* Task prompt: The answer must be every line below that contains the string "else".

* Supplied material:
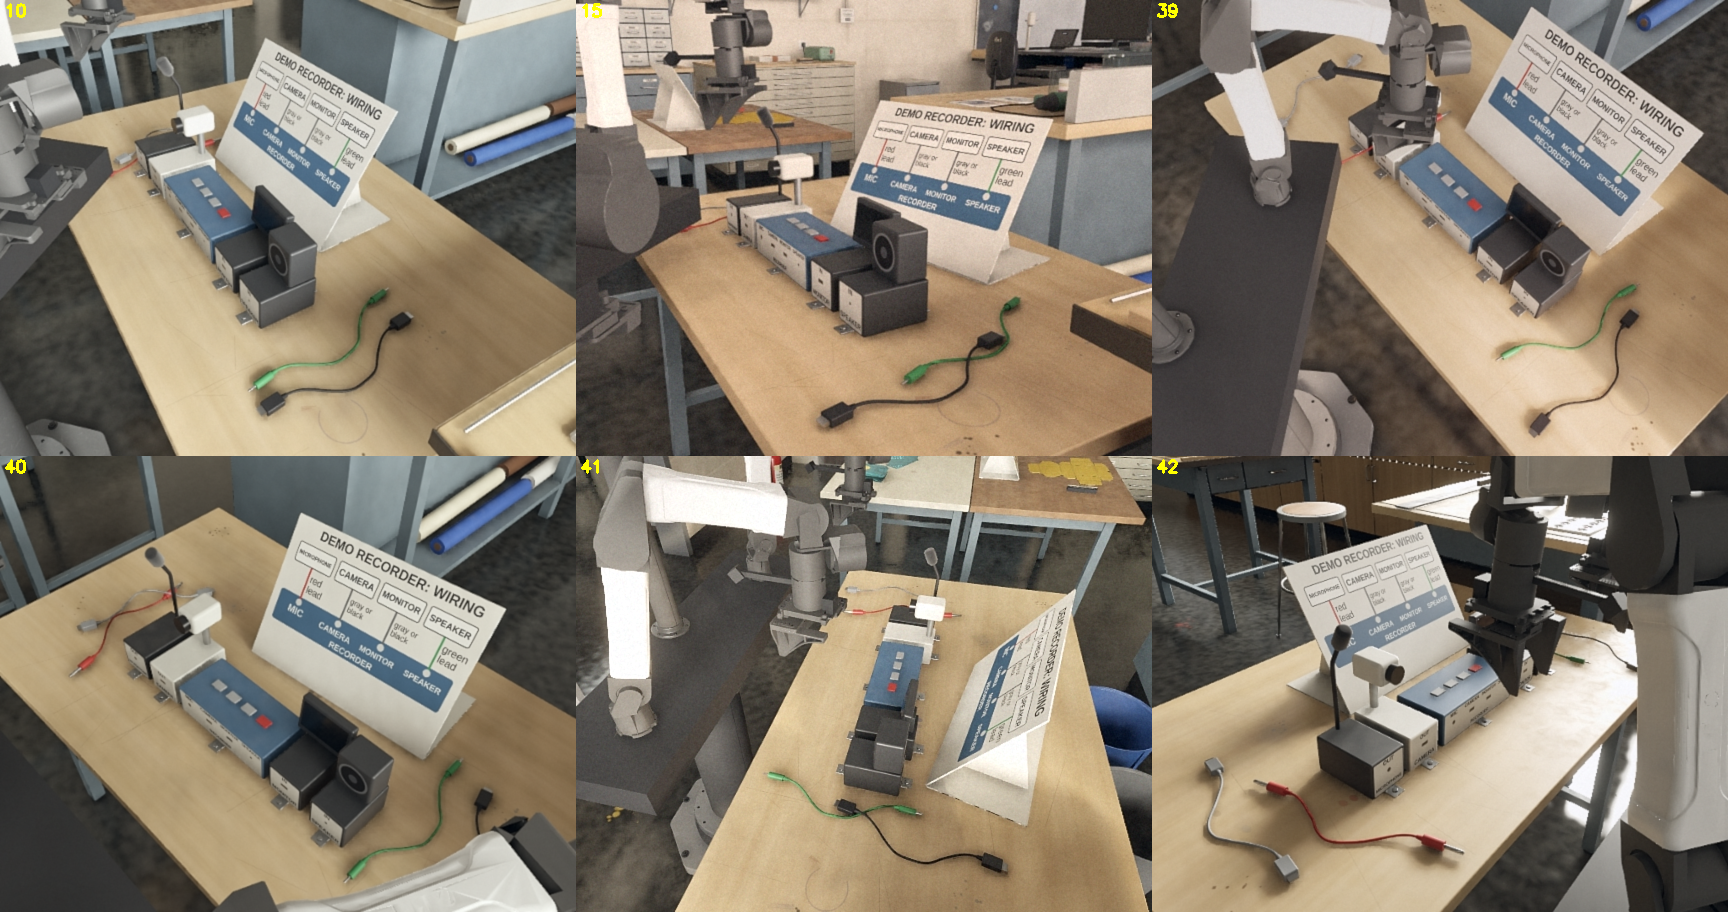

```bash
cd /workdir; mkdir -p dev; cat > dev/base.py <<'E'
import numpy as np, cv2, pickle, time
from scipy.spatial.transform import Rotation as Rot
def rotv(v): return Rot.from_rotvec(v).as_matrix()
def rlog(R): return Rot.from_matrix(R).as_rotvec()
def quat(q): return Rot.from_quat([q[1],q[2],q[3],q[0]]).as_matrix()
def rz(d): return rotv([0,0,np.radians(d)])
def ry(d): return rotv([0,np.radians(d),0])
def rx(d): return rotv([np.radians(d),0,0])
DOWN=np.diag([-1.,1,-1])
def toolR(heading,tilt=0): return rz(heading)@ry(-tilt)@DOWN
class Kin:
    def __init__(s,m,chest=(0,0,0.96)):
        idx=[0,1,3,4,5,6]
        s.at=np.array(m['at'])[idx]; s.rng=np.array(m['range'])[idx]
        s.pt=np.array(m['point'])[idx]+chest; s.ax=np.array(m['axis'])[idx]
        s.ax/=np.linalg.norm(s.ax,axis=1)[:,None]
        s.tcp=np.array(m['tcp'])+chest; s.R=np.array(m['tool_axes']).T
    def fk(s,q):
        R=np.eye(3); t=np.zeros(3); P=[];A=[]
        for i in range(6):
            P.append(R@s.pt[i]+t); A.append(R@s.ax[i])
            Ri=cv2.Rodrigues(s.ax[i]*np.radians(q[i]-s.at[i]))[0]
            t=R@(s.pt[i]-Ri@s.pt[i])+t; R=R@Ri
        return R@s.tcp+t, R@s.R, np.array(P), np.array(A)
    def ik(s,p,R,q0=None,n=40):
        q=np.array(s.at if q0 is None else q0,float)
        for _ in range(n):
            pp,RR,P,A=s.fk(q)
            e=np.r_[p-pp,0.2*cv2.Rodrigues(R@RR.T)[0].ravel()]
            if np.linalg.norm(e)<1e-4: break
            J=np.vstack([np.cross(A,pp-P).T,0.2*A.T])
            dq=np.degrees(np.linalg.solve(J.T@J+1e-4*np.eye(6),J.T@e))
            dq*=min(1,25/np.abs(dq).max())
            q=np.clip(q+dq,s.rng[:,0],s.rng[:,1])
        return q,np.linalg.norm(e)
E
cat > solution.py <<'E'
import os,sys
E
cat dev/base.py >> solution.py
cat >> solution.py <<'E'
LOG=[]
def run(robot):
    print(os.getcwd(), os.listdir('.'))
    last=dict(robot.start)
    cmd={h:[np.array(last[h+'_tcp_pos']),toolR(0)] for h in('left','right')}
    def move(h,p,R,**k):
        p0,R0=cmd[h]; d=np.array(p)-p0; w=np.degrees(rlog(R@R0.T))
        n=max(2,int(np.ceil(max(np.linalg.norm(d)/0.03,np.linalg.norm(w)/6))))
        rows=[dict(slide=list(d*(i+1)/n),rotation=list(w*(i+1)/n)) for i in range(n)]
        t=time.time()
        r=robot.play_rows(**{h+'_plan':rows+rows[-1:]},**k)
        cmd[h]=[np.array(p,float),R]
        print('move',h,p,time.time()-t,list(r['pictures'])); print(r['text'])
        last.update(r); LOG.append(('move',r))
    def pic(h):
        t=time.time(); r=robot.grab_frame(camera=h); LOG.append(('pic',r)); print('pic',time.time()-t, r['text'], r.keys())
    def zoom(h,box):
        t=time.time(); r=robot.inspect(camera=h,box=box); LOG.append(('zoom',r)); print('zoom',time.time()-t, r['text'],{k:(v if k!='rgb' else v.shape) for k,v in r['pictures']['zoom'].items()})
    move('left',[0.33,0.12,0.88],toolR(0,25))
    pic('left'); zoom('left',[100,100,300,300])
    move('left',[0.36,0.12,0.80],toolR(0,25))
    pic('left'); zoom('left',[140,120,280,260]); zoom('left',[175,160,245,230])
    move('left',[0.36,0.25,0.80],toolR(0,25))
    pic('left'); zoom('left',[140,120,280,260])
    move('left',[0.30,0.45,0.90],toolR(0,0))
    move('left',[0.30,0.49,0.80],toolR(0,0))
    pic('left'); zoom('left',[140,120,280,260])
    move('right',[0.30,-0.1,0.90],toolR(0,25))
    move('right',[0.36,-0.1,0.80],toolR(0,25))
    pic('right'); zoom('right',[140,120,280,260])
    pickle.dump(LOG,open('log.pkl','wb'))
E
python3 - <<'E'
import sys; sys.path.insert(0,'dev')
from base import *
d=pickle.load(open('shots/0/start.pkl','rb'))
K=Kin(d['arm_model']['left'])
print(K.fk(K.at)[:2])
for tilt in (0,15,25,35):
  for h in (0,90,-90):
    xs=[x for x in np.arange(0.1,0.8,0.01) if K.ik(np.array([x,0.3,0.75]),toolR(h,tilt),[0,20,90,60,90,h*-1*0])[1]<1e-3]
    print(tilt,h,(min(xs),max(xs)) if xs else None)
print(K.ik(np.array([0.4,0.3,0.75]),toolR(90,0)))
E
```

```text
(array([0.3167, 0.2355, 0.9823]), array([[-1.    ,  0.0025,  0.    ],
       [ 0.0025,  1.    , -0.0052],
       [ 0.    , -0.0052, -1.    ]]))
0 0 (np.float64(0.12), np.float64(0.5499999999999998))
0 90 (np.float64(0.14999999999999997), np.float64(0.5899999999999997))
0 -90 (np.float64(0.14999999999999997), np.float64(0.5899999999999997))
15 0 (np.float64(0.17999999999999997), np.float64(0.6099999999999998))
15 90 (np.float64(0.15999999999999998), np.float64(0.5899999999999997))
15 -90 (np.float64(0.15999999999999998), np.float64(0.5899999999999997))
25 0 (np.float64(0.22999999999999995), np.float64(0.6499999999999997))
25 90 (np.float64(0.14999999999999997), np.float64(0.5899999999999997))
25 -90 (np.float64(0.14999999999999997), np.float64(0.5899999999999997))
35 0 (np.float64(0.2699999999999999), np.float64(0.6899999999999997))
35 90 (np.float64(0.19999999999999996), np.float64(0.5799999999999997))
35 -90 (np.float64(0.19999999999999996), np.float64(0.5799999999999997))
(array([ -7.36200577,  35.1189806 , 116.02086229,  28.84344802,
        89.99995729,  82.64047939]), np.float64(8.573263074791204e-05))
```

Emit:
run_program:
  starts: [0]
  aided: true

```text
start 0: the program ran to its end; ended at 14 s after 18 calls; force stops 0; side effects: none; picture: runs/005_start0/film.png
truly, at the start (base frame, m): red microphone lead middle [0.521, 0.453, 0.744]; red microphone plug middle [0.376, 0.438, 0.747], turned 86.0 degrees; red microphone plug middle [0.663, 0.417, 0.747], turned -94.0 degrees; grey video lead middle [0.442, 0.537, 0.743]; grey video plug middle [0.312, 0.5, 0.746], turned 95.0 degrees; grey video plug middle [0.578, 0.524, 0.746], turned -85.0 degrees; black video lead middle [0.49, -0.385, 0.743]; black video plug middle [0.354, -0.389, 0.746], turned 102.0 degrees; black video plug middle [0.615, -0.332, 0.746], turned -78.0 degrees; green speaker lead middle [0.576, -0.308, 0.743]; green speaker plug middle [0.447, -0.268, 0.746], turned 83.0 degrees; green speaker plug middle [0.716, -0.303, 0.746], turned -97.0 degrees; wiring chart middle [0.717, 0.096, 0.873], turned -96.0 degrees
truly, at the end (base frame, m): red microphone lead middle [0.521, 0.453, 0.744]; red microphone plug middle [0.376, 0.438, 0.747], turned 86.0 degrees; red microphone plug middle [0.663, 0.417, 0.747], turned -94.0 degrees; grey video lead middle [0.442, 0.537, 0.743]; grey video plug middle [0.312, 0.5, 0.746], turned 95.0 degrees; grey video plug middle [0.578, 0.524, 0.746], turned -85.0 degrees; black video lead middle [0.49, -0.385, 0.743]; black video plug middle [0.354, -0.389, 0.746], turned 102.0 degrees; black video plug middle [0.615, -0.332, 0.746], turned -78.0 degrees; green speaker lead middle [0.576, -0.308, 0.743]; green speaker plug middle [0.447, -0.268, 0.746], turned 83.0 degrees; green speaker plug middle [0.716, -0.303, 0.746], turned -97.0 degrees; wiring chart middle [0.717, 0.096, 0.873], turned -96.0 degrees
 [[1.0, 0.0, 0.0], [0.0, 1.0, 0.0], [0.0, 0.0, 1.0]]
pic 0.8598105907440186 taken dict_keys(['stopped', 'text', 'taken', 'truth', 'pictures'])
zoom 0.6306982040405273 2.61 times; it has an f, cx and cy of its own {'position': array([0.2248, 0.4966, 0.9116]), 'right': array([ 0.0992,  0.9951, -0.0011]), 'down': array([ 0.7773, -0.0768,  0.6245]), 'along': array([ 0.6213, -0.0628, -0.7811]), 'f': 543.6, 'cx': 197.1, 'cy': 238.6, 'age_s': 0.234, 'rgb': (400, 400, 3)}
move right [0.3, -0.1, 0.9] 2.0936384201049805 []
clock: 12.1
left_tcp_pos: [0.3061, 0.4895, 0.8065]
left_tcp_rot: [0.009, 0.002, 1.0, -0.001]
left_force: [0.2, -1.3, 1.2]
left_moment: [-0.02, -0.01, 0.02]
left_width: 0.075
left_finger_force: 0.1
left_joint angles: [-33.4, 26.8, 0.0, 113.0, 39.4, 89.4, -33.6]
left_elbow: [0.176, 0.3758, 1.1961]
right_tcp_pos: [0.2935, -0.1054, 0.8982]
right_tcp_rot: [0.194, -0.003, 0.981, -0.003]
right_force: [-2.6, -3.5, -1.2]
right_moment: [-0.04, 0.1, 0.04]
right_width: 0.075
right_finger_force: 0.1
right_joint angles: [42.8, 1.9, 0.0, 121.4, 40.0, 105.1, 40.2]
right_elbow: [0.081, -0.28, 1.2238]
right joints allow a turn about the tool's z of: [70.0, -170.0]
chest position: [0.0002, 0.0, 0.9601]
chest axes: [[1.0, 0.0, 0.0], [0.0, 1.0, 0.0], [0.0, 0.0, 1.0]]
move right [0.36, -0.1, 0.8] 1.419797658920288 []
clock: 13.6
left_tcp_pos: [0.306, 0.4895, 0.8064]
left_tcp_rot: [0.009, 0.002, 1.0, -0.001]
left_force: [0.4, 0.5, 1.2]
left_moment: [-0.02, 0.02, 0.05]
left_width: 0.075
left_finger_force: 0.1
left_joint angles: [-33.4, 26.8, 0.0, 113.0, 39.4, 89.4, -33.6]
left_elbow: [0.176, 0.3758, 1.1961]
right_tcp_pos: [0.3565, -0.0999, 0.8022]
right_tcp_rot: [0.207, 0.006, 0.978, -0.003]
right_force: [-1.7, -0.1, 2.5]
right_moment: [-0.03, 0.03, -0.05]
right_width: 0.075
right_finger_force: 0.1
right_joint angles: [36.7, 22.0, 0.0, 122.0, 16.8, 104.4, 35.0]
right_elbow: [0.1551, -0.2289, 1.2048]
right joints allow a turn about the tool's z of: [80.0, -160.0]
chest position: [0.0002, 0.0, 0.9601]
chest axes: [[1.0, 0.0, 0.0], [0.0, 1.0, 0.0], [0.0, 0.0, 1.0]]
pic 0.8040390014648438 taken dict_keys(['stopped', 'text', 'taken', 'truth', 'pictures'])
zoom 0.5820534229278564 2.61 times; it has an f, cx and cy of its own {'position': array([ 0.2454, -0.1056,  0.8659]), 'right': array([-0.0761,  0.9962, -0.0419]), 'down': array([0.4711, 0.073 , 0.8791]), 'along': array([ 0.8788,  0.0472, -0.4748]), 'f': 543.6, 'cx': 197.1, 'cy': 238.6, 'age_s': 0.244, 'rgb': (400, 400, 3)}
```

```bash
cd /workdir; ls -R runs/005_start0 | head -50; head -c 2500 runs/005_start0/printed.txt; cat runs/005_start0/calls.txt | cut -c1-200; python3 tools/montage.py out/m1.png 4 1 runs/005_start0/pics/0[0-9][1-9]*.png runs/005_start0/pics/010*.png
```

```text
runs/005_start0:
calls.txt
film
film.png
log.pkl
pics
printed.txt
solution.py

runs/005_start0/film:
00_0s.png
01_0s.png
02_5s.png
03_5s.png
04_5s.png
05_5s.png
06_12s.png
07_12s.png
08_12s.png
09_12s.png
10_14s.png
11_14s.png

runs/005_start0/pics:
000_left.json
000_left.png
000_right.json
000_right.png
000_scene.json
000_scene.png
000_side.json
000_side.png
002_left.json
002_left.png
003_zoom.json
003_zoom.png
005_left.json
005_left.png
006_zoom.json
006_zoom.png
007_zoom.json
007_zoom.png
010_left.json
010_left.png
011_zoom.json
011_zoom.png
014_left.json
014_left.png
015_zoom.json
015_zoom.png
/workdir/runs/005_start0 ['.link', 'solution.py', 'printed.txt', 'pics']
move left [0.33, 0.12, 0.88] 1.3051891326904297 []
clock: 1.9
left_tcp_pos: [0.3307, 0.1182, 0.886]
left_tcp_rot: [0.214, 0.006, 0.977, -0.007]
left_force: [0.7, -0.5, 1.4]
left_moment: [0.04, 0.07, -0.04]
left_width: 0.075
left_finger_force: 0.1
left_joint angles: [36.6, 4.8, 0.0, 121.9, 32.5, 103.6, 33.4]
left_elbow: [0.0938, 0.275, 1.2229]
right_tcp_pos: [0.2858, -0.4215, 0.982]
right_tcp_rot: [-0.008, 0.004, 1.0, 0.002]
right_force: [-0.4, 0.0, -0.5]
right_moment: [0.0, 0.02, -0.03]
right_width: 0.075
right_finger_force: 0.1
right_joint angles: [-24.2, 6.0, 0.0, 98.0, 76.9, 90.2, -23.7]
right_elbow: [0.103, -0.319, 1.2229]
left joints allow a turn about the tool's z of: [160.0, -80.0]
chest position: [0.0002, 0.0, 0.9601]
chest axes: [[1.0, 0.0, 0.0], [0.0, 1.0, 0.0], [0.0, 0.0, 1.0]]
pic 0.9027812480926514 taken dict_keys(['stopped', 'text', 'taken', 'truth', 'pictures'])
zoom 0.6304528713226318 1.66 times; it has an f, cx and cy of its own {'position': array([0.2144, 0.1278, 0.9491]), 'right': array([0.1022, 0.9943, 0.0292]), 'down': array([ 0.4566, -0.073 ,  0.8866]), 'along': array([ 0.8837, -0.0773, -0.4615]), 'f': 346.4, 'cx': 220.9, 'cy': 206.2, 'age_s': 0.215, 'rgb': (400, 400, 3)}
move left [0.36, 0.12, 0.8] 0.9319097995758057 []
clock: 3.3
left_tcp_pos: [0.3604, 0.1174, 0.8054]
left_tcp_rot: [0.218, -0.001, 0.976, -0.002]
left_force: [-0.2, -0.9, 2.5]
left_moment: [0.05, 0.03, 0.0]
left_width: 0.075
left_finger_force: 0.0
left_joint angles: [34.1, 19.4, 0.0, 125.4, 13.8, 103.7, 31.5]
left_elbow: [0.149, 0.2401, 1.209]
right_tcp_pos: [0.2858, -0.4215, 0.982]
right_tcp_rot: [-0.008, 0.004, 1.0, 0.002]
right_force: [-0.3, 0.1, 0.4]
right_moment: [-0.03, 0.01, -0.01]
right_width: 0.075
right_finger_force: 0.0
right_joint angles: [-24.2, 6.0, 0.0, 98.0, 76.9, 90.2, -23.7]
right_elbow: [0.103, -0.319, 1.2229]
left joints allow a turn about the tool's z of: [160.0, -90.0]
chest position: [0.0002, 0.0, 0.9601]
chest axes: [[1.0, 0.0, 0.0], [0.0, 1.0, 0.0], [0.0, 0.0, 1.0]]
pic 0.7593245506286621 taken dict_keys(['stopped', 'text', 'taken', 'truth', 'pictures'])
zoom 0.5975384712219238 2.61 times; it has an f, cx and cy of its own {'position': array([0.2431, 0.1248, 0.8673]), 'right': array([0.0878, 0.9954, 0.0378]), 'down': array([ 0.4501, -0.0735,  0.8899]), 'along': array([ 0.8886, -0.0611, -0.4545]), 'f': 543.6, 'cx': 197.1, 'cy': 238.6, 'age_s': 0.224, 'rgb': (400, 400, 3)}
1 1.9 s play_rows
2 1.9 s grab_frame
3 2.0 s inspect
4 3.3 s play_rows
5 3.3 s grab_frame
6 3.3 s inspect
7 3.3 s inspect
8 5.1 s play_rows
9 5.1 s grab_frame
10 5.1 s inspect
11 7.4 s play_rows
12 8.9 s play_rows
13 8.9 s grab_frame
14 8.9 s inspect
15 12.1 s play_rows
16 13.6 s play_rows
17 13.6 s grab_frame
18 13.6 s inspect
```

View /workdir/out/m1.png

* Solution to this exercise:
        q=np.array(s.at if q0 is None else q0,float)
        t=time.time(); r=robot.inspect(camera=h,box=box); LOG.append(('zoom',r)); print('zoom',time.time()-t, r['text'],{k:(v if k!='rgb' else v.shape) for k,v in r['pictures']['zoom'].items()})
    print(tilt,h,(min(xs),max(xs)) if xs else None)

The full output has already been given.